In order to protect the wood and improve heat transfer during drying it is preferred to use steam during drying. According to a preferred embodiment, the drying process according to the invention comprises the following steps:

  • a) first the temperature of the drying oven is raised to at least about 90 °C, preferably to at least 100 °C, and that temperature is maintained until the wood has at least approximately reached the same temperature,
  • b) then the temperature of the oven is gradually raised so that the difference between the interior temperature of the wood and the temperature of the oven does not exceed 30 °C until the desired moisture content of the wood is reached, and
  • c) finally, the temperature of the oven is lowered gradually while ensuring that the difference between the temperature of the interior parts of the wood and the temperature of the oven does not exceed 30 °C until the interior of the wood has reached the desired temperature.

If needed, stage c can be left out. The heat treatment, which will be described in more detail below, is then carried out immediately after stage b.

During the first stage of the present invention (step a), the temperature of the drying oven is preferable set at a value of about 100 to 150 °C, preferably 100 to 120 °C. In the second stage (step b), the heating is stopped when the humidity of the wood is below 15 %, e.g. 1 to 15 %. During step b and step c, if any, the difference between the external temperature and the interior temperature of the cellulosic product is kept at a value of 10 to 30 °C. Too small a temperature difference prolongs the drying process, whereas too large a difference increases the risk of internal cracking. During stage c the temperature of the oven is lowered until the interior temperature of the wood has decreased below 100 °C.

During stages a, b, and c water steam is fed into the oven to keep the wet temperature at about 80 to 120 °, preferably at about 100 °C. It is preferred to use saturated water steam.

When the moisture content of the product has dropped to below 15 %, as a result of the drying, the treatment is continued at an elevated temperature.

During the second stage of the process the temperature is kept higher than during the first stage of the process. It is preferred to operate the process at about 180 to 250 °C in an atmosphere of saturated steam. The temperature can also be raised during the second stage, as will appear from Example 2. The duration and the temperature of the treatment are interdependent, as explained in connection with Example 1. Typically, the heat treatment of the second stage takes at least some 0.5 hours, preferably 1 to 20 hours and in particular about 2 to 10 hours. The weight loss of the product can be adjusted by varying the heat treatment. This makes it possible to change the strength and decay resistance properties of the product as desired. Therefore, the heat treatment is continued until a weight loss of at least 5% (based on dry matter) has been obtained. Clear improvements of the dimensional stability of the product are reached at this value already. Mould and decay resistance will also be improved, and further improvements of said properties can be obtained by continuing the heating until at least about 6 or even 8%, weight loss has taken place in the product.

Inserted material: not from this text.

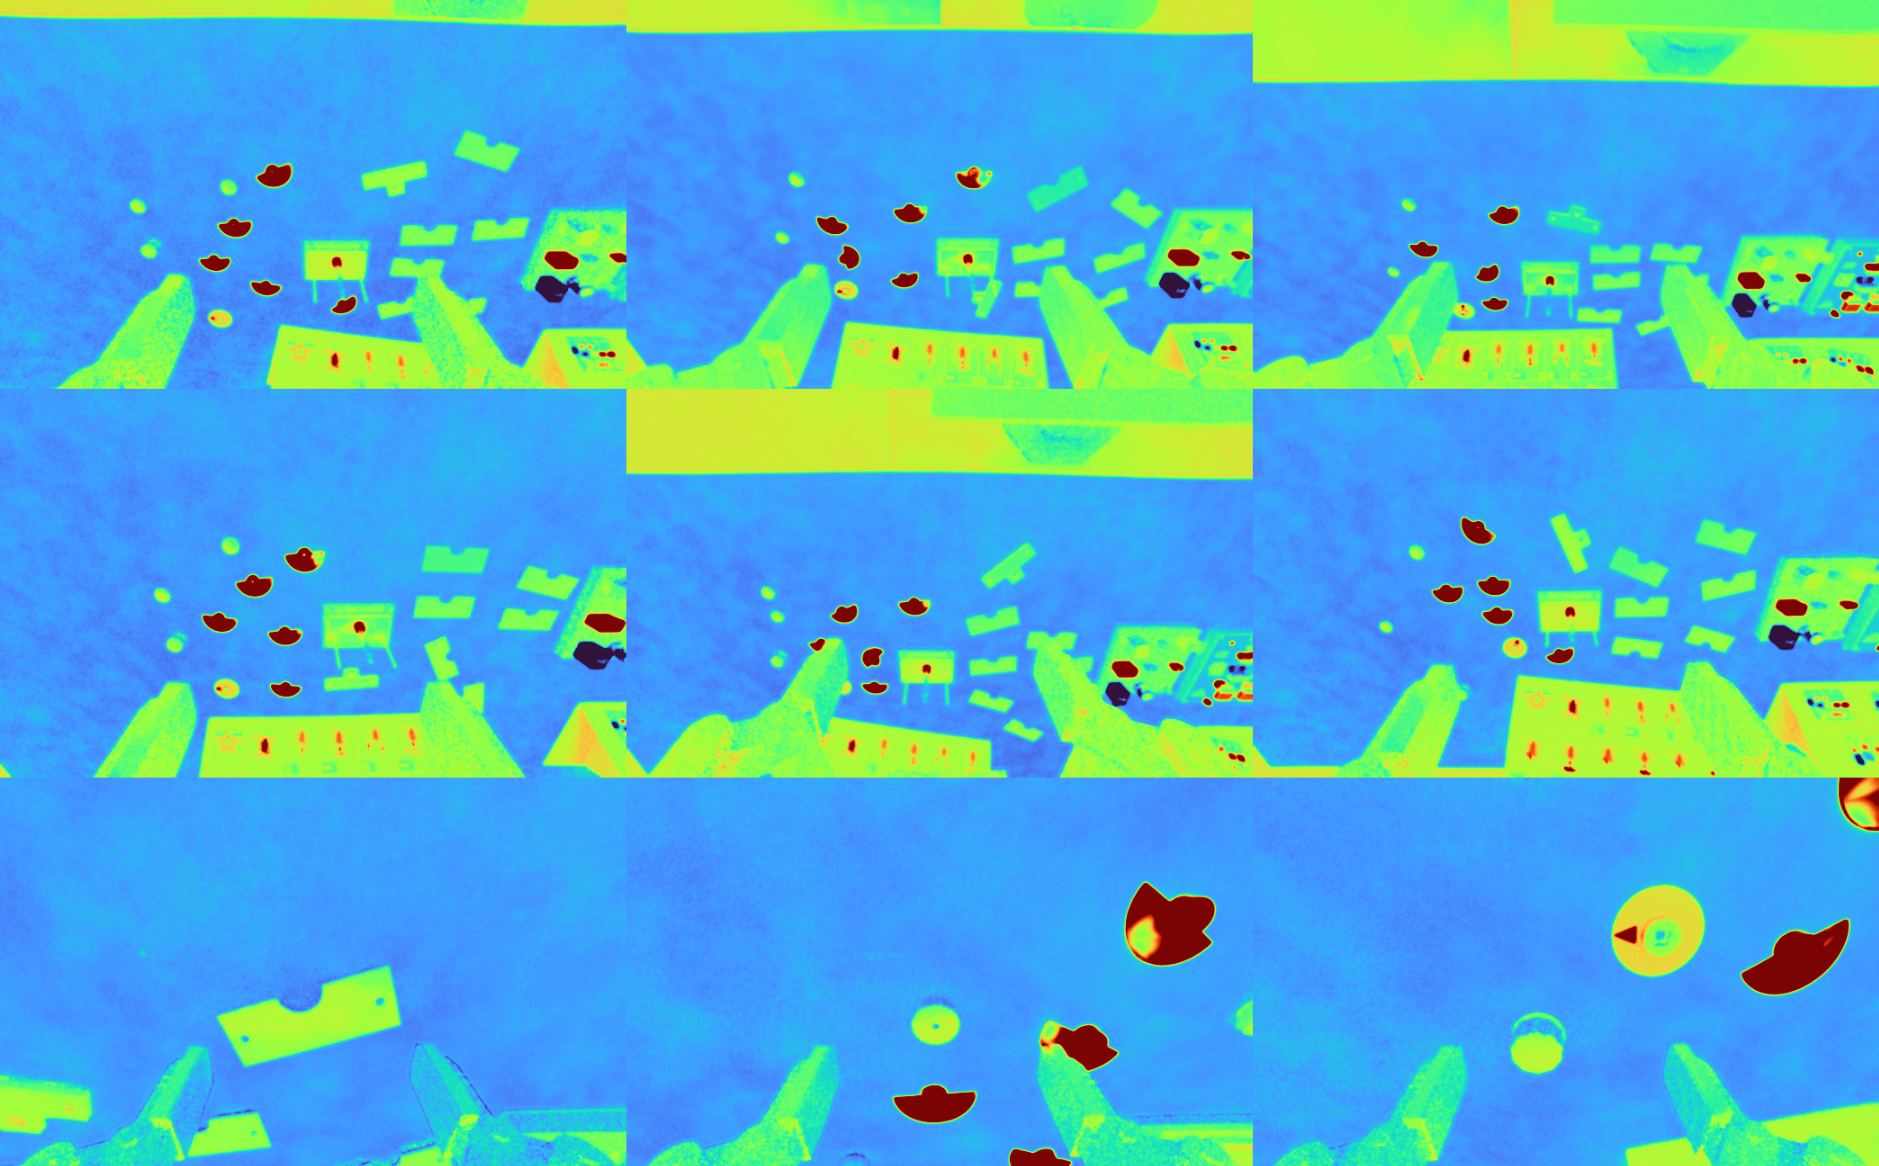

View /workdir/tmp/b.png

Summarizing, the features obtained by the present invention are:

  • Improvement of decay resistance (in comparison to wood which natively has a good resistance to decay)
  • Improvement of mould resistance
  • Improvement of the dimensional stability
  • Removal of pitch
  • Heat conductivity decreased by 25 - 40 %
  • Improvement of paint adherence

The heat treatment of the second stage is, according to a preferred embodiment of the invention, carried out at least essentially under non-pressurized conditions, i.e. at atmospheric pressure.

The method according to the invention is suited for treatment massive wood goods, such as logs and pillars. In addition, the method can be applied to veneer, chips, saw dust, wood fibres and other cellulosic products, such as, for instance, crates.

The wood preservation effect that can be produced is studied in more detail in Example 2. However, in this connection it should be pointed out that good protection against decay requires that dried sawn timber of pine is kept for preferably about 2 to 8 hours at a temperature of 200 to 250 °C. The same conditions are used for birch and larch-tree, whereas good protection against decay can be obtained at slightly lower temperatures for spruce. Thus, spruce can be treated, for instance, at about 175 to 210 °C. The method is well-suited for treatment of aspen.

Example 3 explains in detail the decrease of heat conductivity as a result of a treatment carried out according to the invention.

The invention provides considerable advantages. It will therefore provide for a shortening of the time required for drying of wood. The colour changes appearing during drying can be utilized and, at the same time, the resistance of wood against decay and mould and the dimensional stability can be improved. Detrimental pitch can be removed from samples of coniferous wood by the treatment. As examples of products that can be treated with the method according to the present invention, the following can be mentioned: external cladding, window frames, outdoor furniture, and boards for sauna platforms.

After a treatment according to the present invention, the dimensional instability under the influence of moisture is reduced by 50 to 70 %. The resistance against decay of the products is improved. At its best, the resistance is on the same level as that obtained by pressure impregnation or even better without any substantial weakening of the strength properties of the products. The treated wood forms a good surface for paint.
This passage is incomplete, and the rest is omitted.